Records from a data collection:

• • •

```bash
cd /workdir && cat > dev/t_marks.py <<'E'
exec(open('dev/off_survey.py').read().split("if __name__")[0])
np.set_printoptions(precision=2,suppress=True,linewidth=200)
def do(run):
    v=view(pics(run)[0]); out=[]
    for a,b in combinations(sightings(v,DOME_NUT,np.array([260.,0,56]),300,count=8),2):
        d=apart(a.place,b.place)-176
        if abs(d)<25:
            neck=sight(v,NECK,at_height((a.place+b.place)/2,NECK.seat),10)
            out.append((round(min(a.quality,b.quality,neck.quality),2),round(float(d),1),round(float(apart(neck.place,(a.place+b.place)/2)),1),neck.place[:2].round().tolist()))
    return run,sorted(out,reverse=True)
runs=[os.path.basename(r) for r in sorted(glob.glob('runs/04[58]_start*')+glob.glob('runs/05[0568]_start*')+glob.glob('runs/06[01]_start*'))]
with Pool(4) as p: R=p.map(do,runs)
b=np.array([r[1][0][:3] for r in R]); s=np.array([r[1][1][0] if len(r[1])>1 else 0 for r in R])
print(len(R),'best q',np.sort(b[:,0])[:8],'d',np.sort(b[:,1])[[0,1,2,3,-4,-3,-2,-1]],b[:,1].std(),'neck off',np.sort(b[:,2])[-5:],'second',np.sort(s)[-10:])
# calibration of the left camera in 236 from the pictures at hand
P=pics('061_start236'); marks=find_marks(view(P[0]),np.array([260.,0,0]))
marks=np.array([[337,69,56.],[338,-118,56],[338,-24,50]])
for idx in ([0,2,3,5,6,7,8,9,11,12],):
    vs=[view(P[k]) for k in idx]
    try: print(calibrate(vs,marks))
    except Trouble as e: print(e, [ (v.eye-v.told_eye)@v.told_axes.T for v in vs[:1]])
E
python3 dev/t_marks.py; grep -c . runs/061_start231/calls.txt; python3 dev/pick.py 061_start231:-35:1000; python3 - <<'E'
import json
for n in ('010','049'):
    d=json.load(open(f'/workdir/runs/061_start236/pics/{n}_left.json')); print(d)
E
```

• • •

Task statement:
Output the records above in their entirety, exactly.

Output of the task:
```bash
cd /workdir && cat > dev/t_marks.py <<'E'
exec(open('dev/off_survey.py').read().split("if __name__")[0])
np.set_printoptions(precision=2,suppress=True,linewidth=200)
def do(run):
    v=view(pics(run)[0]); out=[]
    for a,b in combinations(sightings(v,DOME_NUT,np.array([260.,0,56]),300,count=8),2):
        d=apart(a.place,b.place)-176
        if abs(d)<25:
            neck=sight(v,NECK,at_height((a.place+b.place)/2,NECK.seat),10)
            out.append((round(min(a.quality,b.quality,neck.quality),2),round(float(d),1),round(float(apart(neck.place,(a.place+b.place)/2)),1),neck.place[:2].round().tolist()))
    return run,sorted(out,reverse=True)
runs=[os.path.basename(r) for r in sorted(glob.glob('runs/04[58]_start*')+glob.glob('runs/05[0568]_start*')+glob.glob('runs/06[01]_start*'))]
with Pool(4) as p: R=p.map(do,runs)
b=np.array([r[1][0][:3] for r in R]); s=np.array([r[1][1][0] if len(r[1])>1 else 0 for r in R])
print(len(R),'best q',np.sort(b[:,0])[:8],'d',np.sort(b[:,1])[[0,1,2,3,-4,-3,-2,-1]],b[:,1].std(),'neck off',np.sort(b[:,2])[-5:],'second',np.sort(s)[-10:])
# calibration of the left camera in 236 from the pictures at hand
P=pics('061_start236'); marks=find_marks(view(P[0]),np.array([260.,0,0]))
marks=np.array([[337,69,56.],[338,-118,56],[338,-24,50]])
for idx in ([0,2,3,5,6,7,8,9,11,12],):
    vs=[view(P[k]) for k in idx]
    try: print(calibrate(vs,marks))
    except Trouble as e: print(e, [ (v.eye-v.told_eye)@v.told_axes.T for v in vs[:1]])
E
python3 dev/t_marks.py; grep -c . runs/061_start231/calls.txt; python3 dev/pick.py 061_start231:-35:1000; python3 - <<'E'
import json
for n in ('010','049'):
    d=json.load(open(f'/workdir/runs/061_start236/pics/{n}_left.json')); print(d)
E
```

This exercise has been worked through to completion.